Co-creation is defined by Renée Dineen, a bestselling author, and organizational psychologist, as “the intentional and yet organic process of bringing together different groups and perspectives to jointly produce a mutually valued outcome.”

Co-creation means flipping the script in a digital transformation. Do not build buy-in after you design, develop, and test new technology. Instead, co-create change from day one. Rather than peddling change after the fact in deployment, co-creation requires participation from those who understand the processes and needs of the business from the very beginning of the project. In the case of Enterprise Business Systems-Convergence (EBS-C), that means not conducting business as usual and breaking down silos. Let’s begin with an introduction to EBS-C.

What is EBS-C?

The current suite of Army Enterprise Business Systems (EBS) was state-of-the-art when they were introduced, but in today’s environment, they lack the agility and capacity to seamlessly share information among systems and commands. As the Army increases its efforts to improve tactical and strategic readiness and modernize its business systems, the requirements and approaches supporting EBS must be modernized to improve business execution, data and data analytics value, and cloud computing advances while reducing ownership costs.

On March 26, 2020, the Under Secretary of the Army chartered EBS-C to deliver a modernized war-fighting capability that enables integrated and auditable sustainment operations from the strategic support area to the tactical edge of the battlefield, enabling decision making by Soldiers, the civilian workforce, and leaders at every echelon.

EBS-C is slated to combine at least four of the Army’s Enterprise Resource Planning programs and massively improve system agility, capacity, speed, and efficiency. The General Fund Enterprise Business System, Global Combat Support System-Army, Logistics Modernization Program, and Army Enterprise Systems Integration Program hub are the primary systems being considered for convergence.

The new system, with an intention to go live within the next 10 years, would tap into advanced technologies such as artificial intelligence, robotic process automation, and constantly learning algorithms. These are all variables that would enable and support business process transformation. That said, the most important variable for EBS-C are the stakeholders—the hundreds of thousands of Soldiers and civilians that process more than 75 million business transactions annually. Globally, this amounts to more than 190,000 users interacting with platforms that impact every aspect of the Army’s business operations, from ordering supplies in theater to supporting maintenance activities in garrison.

Organizational Change Management as the Key to Co-Creation

Given that co-creation is not the natural state of large and complex digital transformations, EBS-C began with the proposition that business as usual would not lead to success. After all, the Army is fundamentally changing its business practices and processes, not to mention its technology. EBS programs of the past delivered many accomplishments and opportunities for improvement.

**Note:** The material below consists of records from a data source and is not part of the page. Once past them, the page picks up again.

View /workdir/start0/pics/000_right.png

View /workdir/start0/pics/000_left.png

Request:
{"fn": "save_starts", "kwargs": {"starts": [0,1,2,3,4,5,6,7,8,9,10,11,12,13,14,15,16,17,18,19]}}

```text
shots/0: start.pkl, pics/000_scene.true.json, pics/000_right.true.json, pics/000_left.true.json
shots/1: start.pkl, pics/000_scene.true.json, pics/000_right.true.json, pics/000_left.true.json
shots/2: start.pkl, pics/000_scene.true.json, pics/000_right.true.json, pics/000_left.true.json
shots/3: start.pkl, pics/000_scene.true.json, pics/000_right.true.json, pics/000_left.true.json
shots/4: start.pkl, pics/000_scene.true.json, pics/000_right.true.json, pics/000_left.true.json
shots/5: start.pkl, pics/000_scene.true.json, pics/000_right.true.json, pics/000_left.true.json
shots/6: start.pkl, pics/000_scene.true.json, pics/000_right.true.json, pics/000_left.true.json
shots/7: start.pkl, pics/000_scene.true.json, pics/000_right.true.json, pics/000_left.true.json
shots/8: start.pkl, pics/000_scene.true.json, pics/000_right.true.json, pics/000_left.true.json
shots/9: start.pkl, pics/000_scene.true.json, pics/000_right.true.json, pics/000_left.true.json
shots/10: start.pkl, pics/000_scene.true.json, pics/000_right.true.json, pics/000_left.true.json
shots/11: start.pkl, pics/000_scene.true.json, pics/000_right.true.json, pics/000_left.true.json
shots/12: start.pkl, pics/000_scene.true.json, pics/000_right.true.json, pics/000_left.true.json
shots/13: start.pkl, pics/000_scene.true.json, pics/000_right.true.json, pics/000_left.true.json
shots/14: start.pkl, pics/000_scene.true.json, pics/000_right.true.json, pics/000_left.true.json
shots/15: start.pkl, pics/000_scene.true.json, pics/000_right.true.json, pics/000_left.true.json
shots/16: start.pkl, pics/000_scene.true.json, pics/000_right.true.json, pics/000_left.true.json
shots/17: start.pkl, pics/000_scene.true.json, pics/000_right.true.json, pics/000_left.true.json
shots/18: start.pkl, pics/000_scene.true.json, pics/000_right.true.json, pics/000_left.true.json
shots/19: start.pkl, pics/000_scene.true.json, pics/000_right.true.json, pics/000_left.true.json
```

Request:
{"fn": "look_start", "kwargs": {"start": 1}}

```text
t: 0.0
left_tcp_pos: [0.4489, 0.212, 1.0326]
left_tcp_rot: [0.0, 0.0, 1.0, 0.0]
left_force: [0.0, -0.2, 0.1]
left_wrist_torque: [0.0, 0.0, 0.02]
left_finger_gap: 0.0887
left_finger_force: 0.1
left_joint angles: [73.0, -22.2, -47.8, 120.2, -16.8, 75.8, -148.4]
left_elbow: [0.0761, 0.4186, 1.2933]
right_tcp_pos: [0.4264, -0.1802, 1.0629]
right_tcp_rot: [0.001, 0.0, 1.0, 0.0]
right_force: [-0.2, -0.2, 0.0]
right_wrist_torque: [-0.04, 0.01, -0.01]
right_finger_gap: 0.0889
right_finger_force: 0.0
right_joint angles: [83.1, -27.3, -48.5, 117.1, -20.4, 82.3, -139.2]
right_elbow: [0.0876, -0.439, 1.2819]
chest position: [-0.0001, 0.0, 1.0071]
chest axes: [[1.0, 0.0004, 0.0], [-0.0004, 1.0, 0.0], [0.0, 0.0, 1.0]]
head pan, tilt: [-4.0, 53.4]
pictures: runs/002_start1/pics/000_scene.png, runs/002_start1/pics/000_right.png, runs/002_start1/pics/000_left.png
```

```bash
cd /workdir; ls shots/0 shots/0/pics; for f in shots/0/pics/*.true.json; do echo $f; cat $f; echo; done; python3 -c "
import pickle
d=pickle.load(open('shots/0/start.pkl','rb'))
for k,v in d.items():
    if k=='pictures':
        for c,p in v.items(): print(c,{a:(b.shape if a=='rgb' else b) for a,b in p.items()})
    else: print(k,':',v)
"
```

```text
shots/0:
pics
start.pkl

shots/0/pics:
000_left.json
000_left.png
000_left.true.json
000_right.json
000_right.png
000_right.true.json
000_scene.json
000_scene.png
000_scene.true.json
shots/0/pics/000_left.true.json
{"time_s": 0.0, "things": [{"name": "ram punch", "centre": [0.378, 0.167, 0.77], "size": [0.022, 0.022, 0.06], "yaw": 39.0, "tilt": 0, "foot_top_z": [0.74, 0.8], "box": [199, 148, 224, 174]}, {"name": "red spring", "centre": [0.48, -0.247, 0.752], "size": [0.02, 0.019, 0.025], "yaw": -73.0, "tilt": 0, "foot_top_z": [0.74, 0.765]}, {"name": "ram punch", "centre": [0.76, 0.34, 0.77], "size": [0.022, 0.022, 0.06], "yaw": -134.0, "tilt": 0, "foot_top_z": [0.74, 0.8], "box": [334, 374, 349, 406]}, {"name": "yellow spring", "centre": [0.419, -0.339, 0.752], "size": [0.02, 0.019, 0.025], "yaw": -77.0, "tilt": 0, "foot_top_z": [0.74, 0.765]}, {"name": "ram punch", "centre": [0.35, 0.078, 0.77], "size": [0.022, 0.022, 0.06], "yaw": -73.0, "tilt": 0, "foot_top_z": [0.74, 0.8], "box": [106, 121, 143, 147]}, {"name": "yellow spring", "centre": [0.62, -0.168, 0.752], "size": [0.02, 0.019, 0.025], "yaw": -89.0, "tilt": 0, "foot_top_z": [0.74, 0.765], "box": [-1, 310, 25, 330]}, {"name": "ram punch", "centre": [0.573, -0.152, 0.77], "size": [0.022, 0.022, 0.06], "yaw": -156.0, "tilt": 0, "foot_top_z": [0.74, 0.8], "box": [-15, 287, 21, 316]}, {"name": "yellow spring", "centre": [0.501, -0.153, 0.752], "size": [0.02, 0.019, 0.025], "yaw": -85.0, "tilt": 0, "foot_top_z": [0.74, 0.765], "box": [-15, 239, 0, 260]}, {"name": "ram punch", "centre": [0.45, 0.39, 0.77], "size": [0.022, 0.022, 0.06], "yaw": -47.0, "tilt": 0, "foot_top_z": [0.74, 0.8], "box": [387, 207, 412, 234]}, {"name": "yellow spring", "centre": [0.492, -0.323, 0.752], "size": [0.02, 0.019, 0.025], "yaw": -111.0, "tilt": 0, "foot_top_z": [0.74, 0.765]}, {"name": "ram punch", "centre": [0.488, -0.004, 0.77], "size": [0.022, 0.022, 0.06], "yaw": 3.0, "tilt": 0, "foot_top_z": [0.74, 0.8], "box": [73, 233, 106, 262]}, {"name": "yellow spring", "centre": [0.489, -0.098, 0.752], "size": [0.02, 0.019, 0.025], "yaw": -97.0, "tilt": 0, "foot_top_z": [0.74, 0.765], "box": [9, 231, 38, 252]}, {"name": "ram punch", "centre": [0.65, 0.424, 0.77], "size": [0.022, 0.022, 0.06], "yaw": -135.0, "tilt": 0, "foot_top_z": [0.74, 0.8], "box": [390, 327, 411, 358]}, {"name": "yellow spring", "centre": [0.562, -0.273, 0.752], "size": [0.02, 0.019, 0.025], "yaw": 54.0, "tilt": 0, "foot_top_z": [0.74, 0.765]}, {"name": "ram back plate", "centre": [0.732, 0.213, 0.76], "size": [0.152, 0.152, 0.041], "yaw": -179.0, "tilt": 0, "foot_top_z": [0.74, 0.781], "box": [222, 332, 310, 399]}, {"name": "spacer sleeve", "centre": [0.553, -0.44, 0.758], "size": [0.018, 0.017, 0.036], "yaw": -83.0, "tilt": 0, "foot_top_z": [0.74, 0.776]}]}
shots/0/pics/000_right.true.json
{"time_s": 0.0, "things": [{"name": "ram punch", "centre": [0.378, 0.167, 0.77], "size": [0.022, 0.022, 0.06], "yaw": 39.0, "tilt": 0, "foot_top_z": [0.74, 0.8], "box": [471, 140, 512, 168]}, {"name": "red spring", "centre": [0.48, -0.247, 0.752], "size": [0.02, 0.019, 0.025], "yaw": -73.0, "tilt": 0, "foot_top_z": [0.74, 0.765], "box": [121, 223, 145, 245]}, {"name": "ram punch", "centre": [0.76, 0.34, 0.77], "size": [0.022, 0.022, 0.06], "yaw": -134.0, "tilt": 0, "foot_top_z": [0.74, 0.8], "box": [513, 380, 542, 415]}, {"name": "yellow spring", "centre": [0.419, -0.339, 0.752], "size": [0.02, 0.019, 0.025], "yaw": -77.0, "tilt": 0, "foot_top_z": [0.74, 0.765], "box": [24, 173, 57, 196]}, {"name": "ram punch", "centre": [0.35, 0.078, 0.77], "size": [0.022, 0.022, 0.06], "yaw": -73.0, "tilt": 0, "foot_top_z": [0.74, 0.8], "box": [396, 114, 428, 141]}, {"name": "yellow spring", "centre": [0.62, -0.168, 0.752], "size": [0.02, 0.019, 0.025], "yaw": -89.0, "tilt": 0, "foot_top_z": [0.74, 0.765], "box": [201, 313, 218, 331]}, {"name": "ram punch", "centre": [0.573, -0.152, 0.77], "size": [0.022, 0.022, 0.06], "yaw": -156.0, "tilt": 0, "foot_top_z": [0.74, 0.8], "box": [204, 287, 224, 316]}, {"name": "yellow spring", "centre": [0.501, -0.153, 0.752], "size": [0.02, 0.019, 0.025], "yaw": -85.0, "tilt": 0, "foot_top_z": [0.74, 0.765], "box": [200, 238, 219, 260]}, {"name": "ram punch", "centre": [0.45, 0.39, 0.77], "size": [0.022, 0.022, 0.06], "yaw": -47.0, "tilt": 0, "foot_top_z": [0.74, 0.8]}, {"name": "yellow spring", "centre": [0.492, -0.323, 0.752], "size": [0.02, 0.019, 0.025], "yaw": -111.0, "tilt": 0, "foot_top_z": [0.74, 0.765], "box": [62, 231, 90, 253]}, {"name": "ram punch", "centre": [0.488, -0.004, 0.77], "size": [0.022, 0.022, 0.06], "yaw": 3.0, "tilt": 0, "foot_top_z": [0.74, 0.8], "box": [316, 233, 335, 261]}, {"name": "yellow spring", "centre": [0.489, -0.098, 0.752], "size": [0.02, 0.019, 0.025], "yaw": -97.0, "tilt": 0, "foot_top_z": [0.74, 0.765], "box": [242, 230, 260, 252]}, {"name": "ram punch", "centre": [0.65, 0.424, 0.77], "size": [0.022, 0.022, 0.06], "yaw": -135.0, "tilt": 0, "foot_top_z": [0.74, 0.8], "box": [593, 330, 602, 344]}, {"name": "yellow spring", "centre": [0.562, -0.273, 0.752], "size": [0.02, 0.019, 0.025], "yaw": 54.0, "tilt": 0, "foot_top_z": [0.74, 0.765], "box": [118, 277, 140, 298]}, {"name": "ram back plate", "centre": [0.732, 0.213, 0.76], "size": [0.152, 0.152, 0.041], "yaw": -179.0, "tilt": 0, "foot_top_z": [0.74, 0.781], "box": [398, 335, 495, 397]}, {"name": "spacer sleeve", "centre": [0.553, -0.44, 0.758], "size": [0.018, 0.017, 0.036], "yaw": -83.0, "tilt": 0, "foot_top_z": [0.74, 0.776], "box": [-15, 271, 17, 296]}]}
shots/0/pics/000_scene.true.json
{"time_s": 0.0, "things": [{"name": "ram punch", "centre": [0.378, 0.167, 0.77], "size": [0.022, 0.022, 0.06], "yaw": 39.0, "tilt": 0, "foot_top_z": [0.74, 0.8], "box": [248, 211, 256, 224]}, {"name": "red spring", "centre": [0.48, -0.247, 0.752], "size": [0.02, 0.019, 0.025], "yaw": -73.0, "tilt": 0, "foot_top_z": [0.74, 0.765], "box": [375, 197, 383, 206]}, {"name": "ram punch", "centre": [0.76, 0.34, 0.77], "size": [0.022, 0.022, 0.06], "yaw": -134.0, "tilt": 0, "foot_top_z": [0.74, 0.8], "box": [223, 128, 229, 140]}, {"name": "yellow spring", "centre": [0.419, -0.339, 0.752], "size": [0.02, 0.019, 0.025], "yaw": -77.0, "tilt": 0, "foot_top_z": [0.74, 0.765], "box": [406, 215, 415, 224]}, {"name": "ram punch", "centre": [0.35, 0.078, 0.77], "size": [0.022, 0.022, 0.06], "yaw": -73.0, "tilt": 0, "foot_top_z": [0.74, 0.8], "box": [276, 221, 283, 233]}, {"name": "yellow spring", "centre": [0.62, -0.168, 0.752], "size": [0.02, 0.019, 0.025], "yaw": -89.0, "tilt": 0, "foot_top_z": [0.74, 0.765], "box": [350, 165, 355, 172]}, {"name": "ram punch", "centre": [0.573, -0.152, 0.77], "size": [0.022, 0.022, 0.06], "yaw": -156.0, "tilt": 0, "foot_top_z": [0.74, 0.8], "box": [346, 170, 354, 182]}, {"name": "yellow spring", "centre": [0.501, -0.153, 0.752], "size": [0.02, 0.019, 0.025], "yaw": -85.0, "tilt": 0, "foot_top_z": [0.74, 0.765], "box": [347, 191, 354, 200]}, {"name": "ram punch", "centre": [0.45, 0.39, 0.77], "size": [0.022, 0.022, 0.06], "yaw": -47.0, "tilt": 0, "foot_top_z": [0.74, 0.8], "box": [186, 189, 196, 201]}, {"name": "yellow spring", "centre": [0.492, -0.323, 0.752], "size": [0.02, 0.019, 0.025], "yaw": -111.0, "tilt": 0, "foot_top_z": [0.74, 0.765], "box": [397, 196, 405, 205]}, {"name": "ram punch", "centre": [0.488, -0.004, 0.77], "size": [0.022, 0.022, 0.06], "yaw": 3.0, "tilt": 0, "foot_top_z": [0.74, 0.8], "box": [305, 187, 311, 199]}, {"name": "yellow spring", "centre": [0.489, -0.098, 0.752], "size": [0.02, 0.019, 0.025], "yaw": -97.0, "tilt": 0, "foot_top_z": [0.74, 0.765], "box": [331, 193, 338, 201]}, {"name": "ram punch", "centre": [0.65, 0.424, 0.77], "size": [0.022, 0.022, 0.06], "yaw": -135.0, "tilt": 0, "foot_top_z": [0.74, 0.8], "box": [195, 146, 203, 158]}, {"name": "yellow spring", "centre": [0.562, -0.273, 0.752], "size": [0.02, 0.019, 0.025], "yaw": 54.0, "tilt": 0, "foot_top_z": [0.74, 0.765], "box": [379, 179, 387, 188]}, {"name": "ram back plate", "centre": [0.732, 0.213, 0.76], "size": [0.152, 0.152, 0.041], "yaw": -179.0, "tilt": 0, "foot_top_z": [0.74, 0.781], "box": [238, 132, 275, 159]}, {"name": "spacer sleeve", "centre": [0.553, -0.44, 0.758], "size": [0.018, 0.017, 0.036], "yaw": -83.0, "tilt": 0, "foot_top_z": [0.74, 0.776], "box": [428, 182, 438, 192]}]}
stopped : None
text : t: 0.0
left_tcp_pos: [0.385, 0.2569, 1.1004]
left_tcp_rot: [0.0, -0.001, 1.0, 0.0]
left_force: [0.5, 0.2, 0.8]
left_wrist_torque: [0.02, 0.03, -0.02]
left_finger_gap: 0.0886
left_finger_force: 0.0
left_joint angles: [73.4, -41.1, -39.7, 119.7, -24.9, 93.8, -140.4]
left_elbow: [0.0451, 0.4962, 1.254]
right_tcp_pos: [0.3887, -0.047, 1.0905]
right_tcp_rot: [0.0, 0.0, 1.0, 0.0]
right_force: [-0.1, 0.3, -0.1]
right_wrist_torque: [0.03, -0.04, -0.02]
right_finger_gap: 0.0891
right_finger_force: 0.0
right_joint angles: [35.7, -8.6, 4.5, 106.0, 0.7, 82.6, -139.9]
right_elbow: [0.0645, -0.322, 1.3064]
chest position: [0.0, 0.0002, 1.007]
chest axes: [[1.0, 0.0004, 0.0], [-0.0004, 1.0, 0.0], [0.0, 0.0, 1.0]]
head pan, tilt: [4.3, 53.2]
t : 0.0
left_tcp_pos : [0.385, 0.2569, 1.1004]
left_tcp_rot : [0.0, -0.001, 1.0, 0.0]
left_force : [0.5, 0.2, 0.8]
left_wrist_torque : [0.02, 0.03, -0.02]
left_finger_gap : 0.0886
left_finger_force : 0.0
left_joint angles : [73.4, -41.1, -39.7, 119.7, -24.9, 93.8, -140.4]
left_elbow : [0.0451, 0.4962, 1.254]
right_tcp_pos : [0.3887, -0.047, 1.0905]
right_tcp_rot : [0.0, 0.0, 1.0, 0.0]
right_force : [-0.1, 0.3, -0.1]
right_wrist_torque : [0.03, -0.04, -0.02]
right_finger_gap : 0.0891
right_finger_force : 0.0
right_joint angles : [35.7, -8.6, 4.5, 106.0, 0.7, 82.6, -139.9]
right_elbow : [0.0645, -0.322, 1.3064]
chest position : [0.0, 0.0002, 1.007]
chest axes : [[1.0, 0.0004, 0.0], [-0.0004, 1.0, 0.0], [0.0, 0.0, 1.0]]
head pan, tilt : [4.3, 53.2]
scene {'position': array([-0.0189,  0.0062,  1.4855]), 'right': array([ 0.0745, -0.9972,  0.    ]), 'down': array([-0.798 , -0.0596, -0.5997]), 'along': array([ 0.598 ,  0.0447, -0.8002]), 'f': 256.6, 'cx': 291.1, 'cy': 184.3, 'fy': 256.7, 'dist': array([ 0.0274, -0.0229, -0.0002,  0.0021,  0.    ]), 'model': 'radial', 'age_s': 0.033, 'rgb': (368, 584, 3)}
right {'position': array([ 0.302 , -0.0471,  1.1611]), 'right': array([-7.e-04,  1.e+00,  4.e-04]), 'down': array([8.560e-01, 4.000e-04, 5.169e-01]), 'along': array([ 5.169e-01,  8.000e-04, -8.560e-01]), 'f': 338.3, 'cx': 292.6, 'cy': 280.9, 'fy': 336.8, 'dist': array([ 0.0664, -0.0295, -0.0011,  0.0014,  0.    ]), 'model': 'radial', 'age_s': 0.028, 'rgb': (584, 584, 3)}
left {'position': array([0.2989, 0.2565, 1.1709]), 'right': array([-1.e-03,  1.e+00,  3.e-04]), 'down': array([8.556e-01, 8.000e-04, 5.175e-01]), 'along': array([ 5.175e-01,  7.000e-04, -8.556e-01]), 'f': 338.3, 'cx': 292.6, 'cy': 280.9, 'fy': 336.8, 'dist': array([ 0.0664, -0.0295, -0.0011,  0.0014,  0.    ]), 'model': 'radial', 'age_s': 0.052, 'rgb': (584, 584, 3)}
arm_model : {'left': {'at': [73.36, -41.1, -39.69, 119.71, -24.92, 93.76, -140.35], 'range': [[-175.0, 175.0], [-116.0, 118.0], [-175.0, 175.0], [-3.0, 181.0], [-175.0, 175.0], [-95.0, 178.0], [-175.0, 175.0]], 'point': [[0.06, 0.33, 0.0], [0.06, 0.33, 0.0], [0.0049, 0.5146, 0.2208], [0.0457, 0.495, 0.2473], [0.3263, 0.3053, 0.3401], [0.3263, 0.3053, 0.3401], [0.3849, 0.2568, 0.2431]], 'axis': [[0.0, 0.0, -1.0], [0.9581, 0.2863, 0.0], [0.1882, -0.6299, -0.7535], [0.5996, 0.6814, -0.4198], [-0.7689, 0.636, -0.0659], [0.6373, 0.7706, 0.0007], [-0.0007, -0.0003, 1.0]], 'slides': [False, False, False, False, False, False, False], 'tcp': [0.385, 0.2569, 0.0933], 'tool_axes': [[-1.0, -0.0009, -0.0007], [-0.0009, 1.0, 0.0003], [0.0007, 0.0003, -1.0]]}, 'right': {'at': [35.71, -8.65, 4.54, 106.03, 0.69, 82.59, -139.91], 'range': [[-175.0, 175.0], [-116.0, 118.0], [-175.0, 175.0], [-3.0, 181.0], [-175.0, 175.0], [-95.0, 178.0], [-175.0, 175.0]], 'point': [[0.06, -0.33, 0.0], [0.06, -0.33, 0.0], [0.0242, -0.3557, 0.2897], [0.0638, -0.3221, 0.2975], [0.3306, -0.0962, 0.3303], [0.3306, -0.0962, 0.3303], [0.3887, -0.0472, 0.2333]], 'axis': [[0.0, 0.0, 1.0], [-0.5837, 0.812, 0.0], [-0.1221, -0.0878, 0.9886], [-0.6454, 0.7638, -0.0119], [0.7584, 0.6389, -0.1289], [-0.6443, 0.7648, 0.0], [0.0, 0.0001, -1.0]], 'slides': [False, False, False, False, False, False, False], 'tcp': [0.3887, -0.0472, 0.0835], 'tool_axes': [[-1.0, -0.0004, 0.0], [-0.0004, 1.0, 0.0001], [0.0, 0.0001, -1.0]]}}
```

Leveraging this legacy sweat, EBS-C is executing an approach based on the inclusion of key stakeholders in all aspects of the project and every phase of the lifecycle. To aid in this effort of busting traditional silos, the Army created the EBS multi-functional capabilities team (EBS-MFCT) to bring the functional community together to drive requirements for the future system, rather than organizations separated by function. To foster the inclusion of stakeholders in systematic ways on this difficult journey, the Army added a small but important team to the project—the Organizational Change Management (OCM) team—the central engine for co-creation. The Association of Change Management Professionals defines change management as “the practice of applying a structured approach to the transition of an organization from current state to future state to achieve expected benefits.” EBS-C would be the largest business modernization effort in Army history and would transform the core of how the Army does business. This type of transformation does not happen on its own, nor can it be created in a vacuum. The OCM team, with a mission to deliver tools and techniques to drive cultural change and build relationships needed to maximize change adoption, focuses on placing humans at the center of the change to mitigate common causes of failure.

Methods and Tools

To frame these efforts, the team developed its own change approach, inspired by best practices and research in the fields of change management, organizational development, applied behavioral sciences, and neuroscience. Several change methodologies and process theories influenced the development of the OCM team’s approach, including heavy inspiration from John Kotter, whose ‘Eight Steps to Change’ has become part of Army doctrine, culminating in an approach that is definitively “People First.”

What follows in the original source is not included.